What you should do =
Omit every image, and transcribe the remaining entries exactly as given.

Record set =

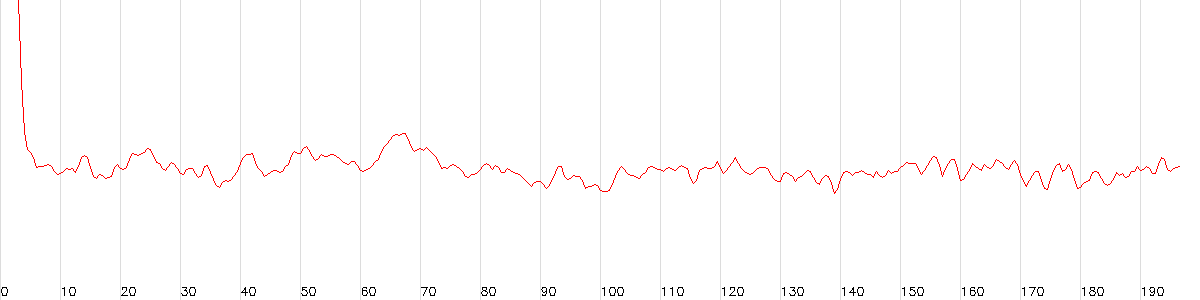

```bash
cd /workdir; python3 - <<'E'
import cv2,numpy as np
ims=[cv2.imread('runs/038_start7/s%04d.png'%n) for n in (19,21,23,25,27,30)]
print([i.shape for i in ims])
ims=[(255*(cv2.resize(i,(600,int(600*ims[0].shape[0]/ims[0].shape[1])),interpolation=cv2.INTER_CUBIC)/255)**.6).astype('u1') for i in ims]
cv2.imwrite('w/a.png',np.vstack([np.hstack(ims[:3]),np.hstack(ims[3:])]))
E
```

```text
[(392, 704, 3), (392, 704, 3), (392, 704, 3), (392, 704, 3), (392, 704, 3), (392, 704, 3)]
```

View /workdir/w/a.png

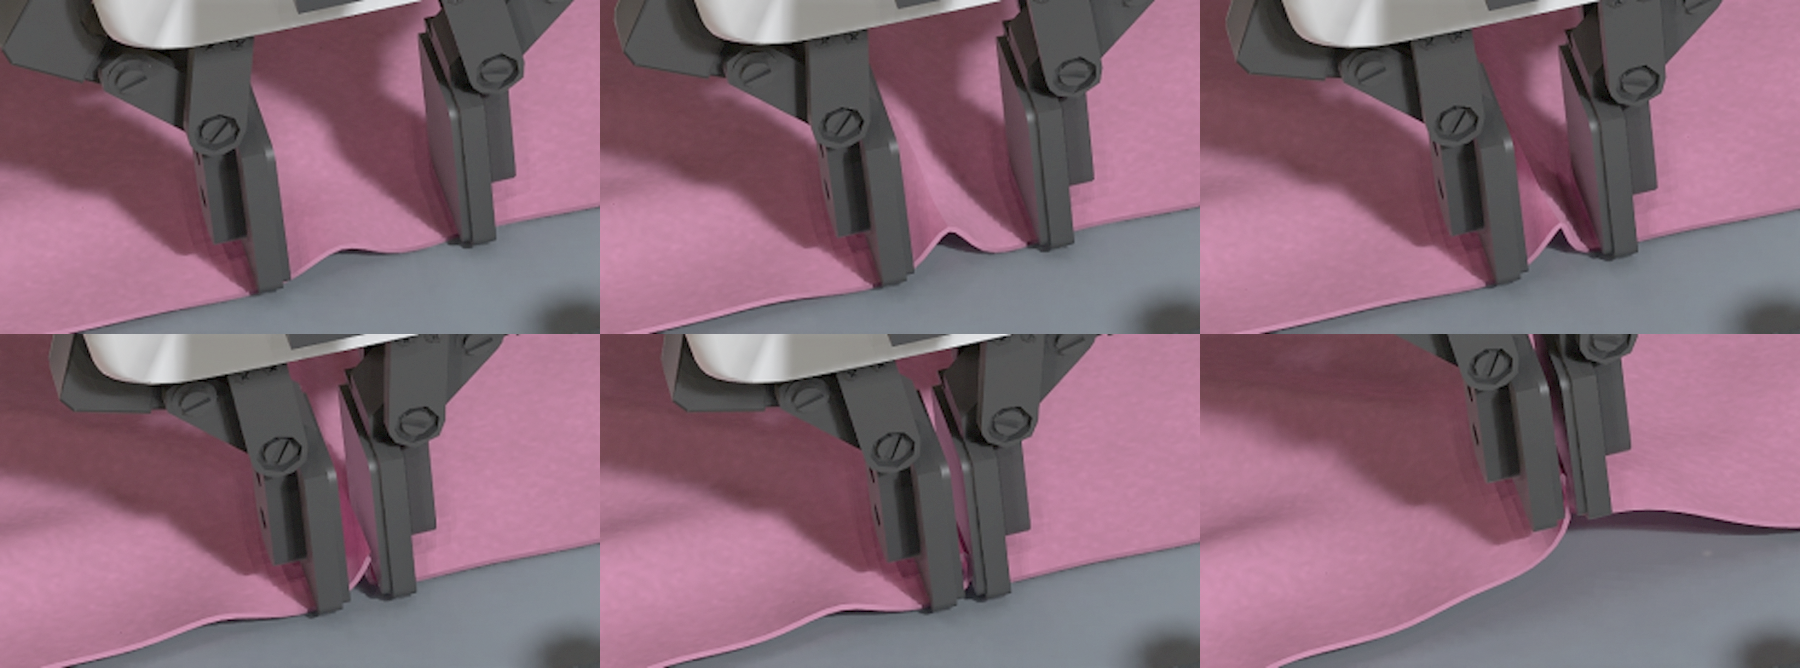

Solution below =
```bash
cd /workdir; python3 - <<'E'
import cv2,numpy as np
ims=[cv2.imread('runs/038_start7/s%04d.png'%n) for n in (19,21,23,25,27,30)]
print([i.shape for i in ims])
ims=[(255*(cv2.resize(i,(600,int(600*ims[0].shape[0]/ims[0].shape[1])),interpolation=cv2.INTER_CUBIC)/255)**.6).astype('u1') for i in ims]
cv2.imwrite('w/a.png',np.vstack([np.hstack(ims[:3]),np.hstack(ims[3:])]))
E
```

```text
[(392, 704, 3), (392, 704, 3), (392, 704, 3), (392, 704, 3), (392, 704, 3), (392, 704, 3)]
```

View /workdir/w/a.png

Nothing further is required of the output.